2. The Bulgarian Government (“the Government”) were represented by their Agent, Ms M. Dimitrova, of the Ministry of Justice.
A. The circumstances of the case
3. The facts of the case, as submitted by the parties, may be summarised as follows.
4. The applicant brought civil proceedings against his former employer, claiming that he had been dismissed unlawfully. He asked to be reinstated and sought damages of over 11,000 Bulgarian levs (BGN corresponding to about EUR 5,500). His claim was rejected at first instance by the Sofia District Court, but granted almost in its entirety on appeal by the Sofia City Court on 17 March 2005.
5. The other party, his former employer, a company, appealed in cassation in May 2005. The applicant submitted a written response to the cassation appeal. His response was dated 21 July 2005; it was received at the Sofia City Court on 25 July 2005. The file was then sent by the Sofia City Court to the Supreme Court of Cassation (“the SCC”) for examination. The SCC gave the file a number in September 2005 and scheduled a hearing for 9 December 2008.
6. In the meantime, a new Code of Civil Procedure was adopted in July 2007, a major part of which was to enter into force on 1 March 2008. According to paragraph 2 (4) of the Code ’ s Transitional and Concluding Provisions, all labour disputes pending before the SCC and in which a hearing had been scheduled for later than 30 June 2008 had to be transferred to “the appropriate court of appeal”.
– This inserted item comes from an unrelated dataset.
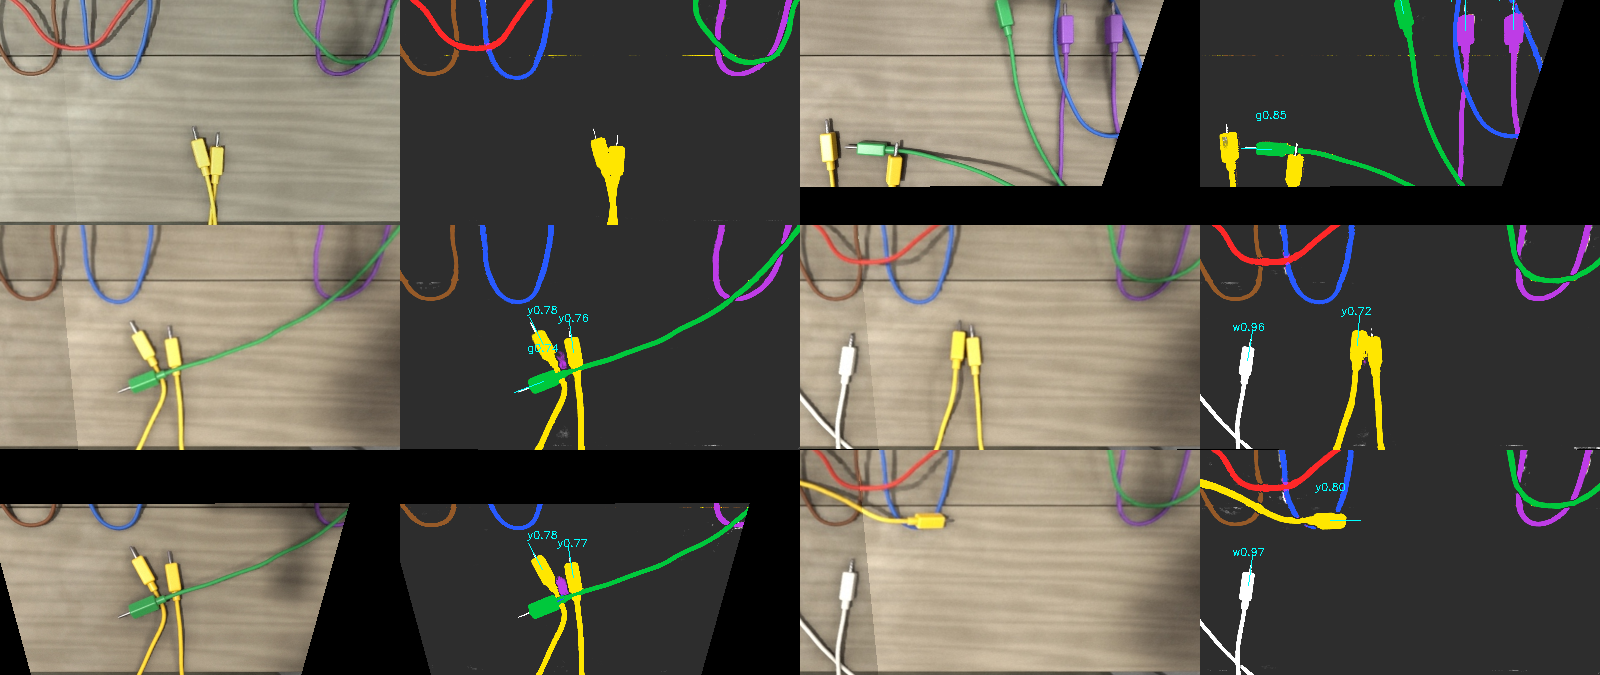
7. On 7 August 2007 the SCC terminated the proceedings before it and sent the case to the Sofia Court of Appeal (“SCA”) for information and action. The applicant was not informed of the transfer of the case to the SCA and the applicant ’ s written response to the cassation appeal of his former employer was not transmitted to the SCA.
8. On 6 and 19 February 2008 the SCA sent two letters to the other party, the applicant ’ s former employer, informing the company that the proceedings in the case it had brought would be terminated if it failed to pay the requisite court fee. The company replied on 5 March 2008 that it had paid the fee.
9. The SCA scheduled a hearing for 27 May 2008. It notified the parties of the hearing via publication in the State Gazette, in accordance with the applicable legal provision (see paragraph 13 below). The record of the hearing showed that the SCA had noted that the parties had been regularly notified and had not sent representatives, and also that the case was ready for decision.
10. The SCA examined the company ’ s cassation appeal on the merits. It delivered a final judgment on 23 July 2008, quashing the decision of the Sofia City Court which had upheld the applicant ’ s claim. The SCA noted in its judgment that the applicant had made no submissions in respect of the arguments and claims put forward in the cassation appeal. The court then observed that, taking into account the submissions of the company and the available information in the case file, the company ’ s counterclaims against the applicant were justified. The SCA found in favour of the applicant ’ s former employer.
11. The applicant only learned about this decision in November 2008 when he inquired at the SCC ’ s registry about the date of the hearing in his case before the SCC, as he had repeatedly done on previous occasions in 2006 and 2007. Until then he believed the hearing was going to take place on 9 December 2008 as scheduled and as the SCC ’ s website continued to indicate at the time.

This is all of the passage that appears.